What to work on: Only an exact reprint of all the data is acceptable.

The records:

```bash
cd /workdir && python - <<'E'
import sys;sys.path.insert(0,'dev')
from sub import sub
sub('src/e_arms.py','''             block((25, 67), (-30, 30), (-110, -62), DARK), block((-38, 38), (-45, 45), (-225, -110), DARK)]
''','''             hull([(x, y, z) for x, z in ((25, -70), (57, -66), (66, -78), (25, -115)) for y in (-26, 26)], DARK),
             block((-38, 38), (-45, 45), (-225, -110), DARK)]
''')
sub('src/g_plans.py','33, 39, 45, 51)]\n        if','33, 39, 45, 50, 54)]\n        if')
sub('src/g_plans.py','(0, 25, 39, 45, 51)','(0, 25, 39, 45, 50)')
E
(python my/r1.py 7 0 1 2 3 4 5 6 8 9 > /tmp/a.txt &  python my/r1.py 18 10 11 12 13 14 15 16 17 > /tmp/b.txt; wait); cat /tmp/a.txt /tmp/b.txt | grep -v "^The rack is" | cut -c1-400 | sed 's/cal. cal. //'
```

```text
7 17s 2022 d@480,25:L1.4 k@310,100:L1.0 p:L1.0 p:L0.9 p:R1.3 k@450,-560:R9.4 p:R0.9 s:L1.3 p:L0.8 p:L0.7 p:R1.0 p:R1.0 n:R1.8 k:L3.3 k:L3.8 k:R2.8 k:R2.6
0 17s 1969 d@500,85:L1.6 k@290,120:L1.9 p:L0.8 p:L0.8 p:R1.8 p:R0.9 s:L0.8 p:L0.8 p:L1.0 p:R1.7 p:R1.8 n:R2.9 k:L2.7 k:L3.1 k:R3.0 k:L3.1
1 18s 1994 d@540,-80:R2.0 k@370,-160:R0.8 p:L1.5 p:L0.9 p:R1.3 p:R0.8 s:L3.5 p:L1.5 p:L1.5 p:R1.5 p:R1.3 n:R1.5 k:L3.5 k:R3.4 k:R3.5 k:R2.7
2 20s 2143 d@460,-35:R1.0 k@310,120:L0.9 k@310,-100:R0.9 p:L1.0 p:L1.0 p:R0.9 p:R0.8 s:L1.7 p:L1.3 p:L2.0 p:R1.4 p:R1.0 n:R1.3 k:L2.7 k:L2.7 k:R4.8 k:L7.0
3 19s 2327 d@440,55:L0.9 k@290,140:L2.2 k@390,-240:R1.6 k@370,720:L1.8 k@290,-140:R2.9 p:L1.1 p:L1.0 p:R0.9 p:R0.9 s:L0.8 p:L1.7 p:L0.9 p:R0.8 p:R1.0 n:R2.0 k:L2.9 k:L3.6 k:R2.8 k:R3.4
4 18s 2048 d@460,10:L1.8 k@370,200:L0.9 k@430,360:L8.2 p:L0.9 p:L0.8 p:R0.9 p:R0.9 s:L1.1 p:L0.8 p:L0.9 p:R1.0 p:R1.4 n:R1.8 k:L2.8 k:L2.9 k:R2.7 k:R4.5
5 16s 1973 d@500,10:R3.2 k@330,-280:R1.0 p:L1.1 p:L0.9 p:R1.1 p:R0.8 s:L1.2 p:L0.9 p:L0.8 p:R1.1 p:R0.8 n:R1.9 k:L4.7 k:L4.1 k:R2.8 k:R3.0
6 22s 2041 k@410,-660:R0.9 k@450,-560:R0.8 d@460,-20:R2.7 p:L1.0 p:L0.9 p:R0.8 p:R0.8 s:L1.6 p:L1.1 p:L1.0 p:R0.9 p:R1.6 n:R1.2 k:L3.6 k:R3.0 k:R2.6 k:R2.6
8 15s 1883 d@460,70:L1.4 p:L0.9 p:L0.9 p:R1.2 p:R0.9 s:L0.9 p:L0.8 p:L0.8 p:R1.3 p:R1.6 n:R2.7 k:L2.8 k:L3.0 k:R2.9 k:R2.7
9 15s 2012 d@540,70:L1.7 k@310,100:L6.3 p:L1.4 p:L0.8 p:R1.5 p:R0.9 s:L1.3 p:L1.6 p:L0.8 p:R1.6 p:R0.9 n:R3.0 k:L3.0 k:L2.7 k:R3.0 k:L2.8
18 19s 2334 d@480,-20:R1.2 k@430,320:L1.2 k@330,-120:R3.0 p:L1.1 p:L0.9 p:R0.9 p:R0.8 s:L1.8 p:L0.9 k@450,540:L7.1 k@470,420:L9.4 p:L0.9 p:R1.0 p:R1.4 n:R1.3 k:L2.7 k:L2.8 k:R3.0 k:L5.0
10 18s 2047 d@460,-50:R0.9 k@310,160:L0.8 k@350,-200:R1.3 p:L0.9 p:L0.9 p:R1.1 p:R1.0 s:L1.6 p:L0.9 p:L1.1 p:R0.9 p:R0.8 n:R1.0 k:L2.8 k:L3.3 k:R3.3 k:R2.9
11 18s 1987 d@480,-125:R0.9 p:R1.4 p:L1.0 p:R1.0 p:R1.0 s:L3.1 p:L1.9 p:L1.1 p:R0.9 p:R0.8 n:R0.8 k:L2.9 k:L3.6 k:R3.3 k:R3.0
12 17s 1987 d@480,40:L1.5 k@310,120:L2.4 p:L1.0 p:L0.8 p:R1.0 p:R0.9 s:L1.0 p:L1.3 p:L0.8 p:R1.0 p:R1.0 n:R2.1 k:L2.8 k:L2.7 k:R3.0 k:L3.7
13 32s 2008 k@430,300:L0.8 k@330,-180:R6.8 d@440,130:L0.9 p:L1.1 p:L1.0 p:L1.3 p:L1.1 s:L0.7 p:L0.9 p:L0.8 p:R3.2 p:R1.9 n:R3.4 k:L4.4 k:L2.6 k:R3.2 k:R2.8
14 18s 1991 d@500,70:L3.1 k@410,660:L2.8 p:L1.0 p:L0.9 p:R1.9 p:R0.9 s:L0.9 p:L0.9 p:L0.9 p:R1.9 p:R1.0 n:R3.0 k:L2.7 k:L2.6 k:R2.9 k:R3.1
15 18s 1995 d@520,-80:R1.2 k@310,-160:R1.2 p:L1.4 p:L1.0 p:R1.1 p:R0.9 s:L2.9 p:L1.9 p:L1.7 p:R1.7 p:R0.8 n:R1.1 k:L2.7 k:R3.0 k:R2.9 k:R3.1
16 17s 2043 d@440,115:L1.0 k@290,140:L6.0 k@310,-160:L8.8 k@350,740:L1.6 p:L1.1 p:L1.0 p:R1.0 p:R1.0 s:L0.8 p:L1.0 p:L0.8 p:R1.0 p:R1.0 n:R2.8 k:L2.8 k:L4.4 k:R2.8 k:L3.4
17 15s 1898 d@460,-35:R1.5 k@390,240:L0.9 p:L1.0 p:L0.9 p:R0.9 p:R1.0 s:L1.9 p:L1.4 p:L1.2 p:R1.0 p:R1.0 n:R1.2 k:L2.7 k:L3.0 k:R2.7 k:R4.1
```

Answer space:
```bash
cd /workdir && python - <<'E'
import sys;sys.path.insert(0,'dev')
from sub import sub
sub('src/e_arms.py','''             block((25, 67), (-30, 30), (-110, -62), DARK), block((-38, 38), (-45, 45), (-225, -110), DARK)]
''','''             hull([(x, y, z) for x, z in ((25, -70), (57, -66), (66, -78), (25, -115)) for y in (-26, 26)], DARK),
             block((-38, 38), (-45, 45), (-225, -110), DARK)]
''')
sub('src/g_plans.py','33, 39, 45, 51)]\n        if','33, 39, 45, 50, 54)]\n        if')
sub('src/g_plans.py','(0, 25, 39, 45, 51)','(0, 25, 39, 45, 50)')
E
(python my/r1.py 7 0 1 2 3 4 5 6 8 9 > /tmp/a.txt &  python my/r1.py 18 10 11 12 13 14 15 16 17 > /tmp/b.txt; wait); cat /tmp/a.txt /tmp/b.txt | grep -v "^The rack is" | cut -c1-400 | sed 's/cal. cal. //'
```

```text
7 17s 2022 d@480,25:L1.4 k@310,100:L1.0 p:L1.0 p:L0.9 p:R1.3 k@450,-560:R9.4 p:R0.9 s:L1.3 p:L0.8 p:L0.7 p:R1.0 p:R1.0 n:R1.8 k:L3.3 k:L3.8 k:R2.8 k:R2.6
0 17s 1969 d@500,85:L1.6 k@290,120:L1.9 p:L0.8 p:L0.8 p:R1.8 p:R0.9 s:L0.8 p:L0.8 p:L1.0 p:R1.7 p:R1.8 n:R2.9 k:L2.7 k:L3.1 k:R3.0 k:L3.1
1 18s 1994 d@540,-80:R2.0 k@370,-160:R0.8 p:L1.5 p:L0.9 p:R1.3 p:R0.8 s:L3.5 p:L1.5 p:L1.5 p:R1.5 p:R1.3 n:R1.5 k:L3.5 k:R3.4 k:R3.5 k:R2.7
2 20s 2143 d@460,-35:R1.0 k@310,120:L0.9 k@310,-100:R0.9 p:L1.0 p:L1.0 p:R0.9 p:R0.8 s:L1.7 p:L1.3 p:L2.0 p:R1.4 p:R1.0 n:R1.3 k:L2.7 k:L2.7 k:R4.8 k:L7.0
3 19s 2327 d@440,55:L0.9 k@290,140:L2.2 k@390,-240:R1.6 k@370,720:L1.8 k@290,-140:R2.9 p:L1.1 p:L1.0 p:R0.9 p:R0.9 s:L0.8 p:L1.7 p:L0.9 p:R0.8 p:R1.0 n:R2.0 k:L2.9 k:L3.6 k:R2.8 k:R3.4
4 18s 2048 d@460,10:L1.8 k@370,200:L0.9 k@430,360:L8.2 p:L0.9 p:L0.8 p:R0.9 p:R0.9 s:L1.1 p:L0.8 p:L0.9 p:R1.0 p:R1.4 n:R1.8 k:L2.8 k:L2.9 k:R2.7 k:R4.5
5 16s 1973 d@500,10:R3.2 k@330,-280:R1.0 p:L1.1 p:L0.9 p:R1.1 p:R0.8 s:L1.2 p:L0.9 p:L0.8 p:R1.1 p:R0.8 n:R1.9 k:L4.7 k:L4.1 k:R2.8 k:R3.0
6 22s 2041 k@410,-660:R0.9 k@450,-560:R0.8 d@460,-20:R2.7 p:L1.0 p:L0.9 p:R0.8 p:R0.8 s:L1.6 p:L1.1 p:L1.0 p:R0.9 p:R1.6 n:R1.2 k:L3.6 k:R3.0 k:R2.6 k:R2.6
8 15s 1883 d@460,70:L1.4 p:L0.9 p:L0.9 p:R1.2 p:R0.9 s:L0.9 p:L0.8 p:L0.8 p:R1.3 p:R1.6 n:R2.7 k:L2.8 k:L3.0 k:R2.9 k:R2.7
9 15s 2012 d@540,70:L1.7 k@310,100:L6.3 p:L1.4 p:L0.8 p:R1.5 p:R0.9 s:L1.3 p:L1.6 p:L0.8 p:R1.6 p:R0.9 n:R3.0 k:L3.0 k:L2.7 k:R3.0 k:L2.8
18 19s 2334 d@480,-20:R1.2 k@430,320:L1.2 k@330,-120:R3.0 p:L1.1 p:L0.9 p:R0.9 p:R0.8 s:L1.8 p:L0.9 k@450,540:L7.1 k@470,420:L9.4 p:L0.9 p:R1.0 p:R1.4 n:R1.3 k:L2.7 k:L2.8 k:R3.0 k:L5.0
10 18s 2047 d@460,-50:R0.9 k@310,160:L0.8 k@350,-200:R1.3 p:L0.9 p:L0.9 p:R1.1 p:R1.0 s:L1.6 p:L0.9 p:L1.1 p:R0.9 p:R0.8 n:R1.0 k:L2.8 k:L3.3 k:R3.3 k:R2.9
11 18s 1987 d@480,-125:R0.9 p:R1.4 p:L1.0 p:R1.0 p:R1.0 s:L3.1 p:L1.9 p:L1.1 p:R0.9 p:R0.8 n:R0.8 k:L2.9 k:L3.6 k:R3.3 k:R3.0
12 17s 1987 d@480,40:L1.5 k@310,120:L2.4 p:L1.0 p:L0.8 p:R1.0 p:R0.9 s:L1.0 p:L1.3 p:L0.8 p:R1.0 p:R1.0 n:R2.1 k:L2.8 k:L2.7 k:R3.0 k:L3.7
13 32s 2008 k@430,300:L0.8 k@330,-180:R6.8 d@440,130:L0.9 p:L1.1 p:L1.0 p:L1.3 p:L1.1 s:L0.7 p:L0.9 p:L0.8 p:R3.2 p:R1.9 n:R3.4 k:L4.4 k:L2.6 k:R3.2 k:R2.8
14 18s 1991 d@500,70:L3.1 k@410,660:L2.8 p:L1.0 p:L0.9 p:R1.9 p:R0.9 s:L0.9 p:L0.9 p:L0.9 p:R1.9 p:R1.0 n:R3.0 k:L2.7 k:L2.6 k:R2.9 k:R3.1
15 18s 1995 d@520,-80:R1.2 k@310,-160:R1.2 p:L1.4 p:L1.0 p:R1.1 p:R0.9 s:L2.9 p:L1.9 p:L1.7 p:R1.7 p:R0.8 n:R1.1 k:L2.7 k:R3.0 k:R2.9 k:R3.1
16 17s 2043 d@440,115:L1.0 k@290,140:L6.0 k@310,-160:L8.8 k@350,740:L1.6 p:L1.1 p:L1.0 p:R1.0 p:R1.0 s:L0.8 p:L1.0 p:L0.8 p:R1.0 p:R1.0 n:R2.8 k:L2.8 k:L4.4 k:R2.8 k:L3.4
17 15s 1898 d@460,-35:R1.5 k@390,240:L0.9 p:L1.0 p:L0.9 p:R0.9 p:R1.0 s:L1.9 p:L1.4 p:L1.2 p:R1.0 p:R1.0 n:R1.2 k:L2.7 k:L3.0 k:R2.7 k:R4.1
```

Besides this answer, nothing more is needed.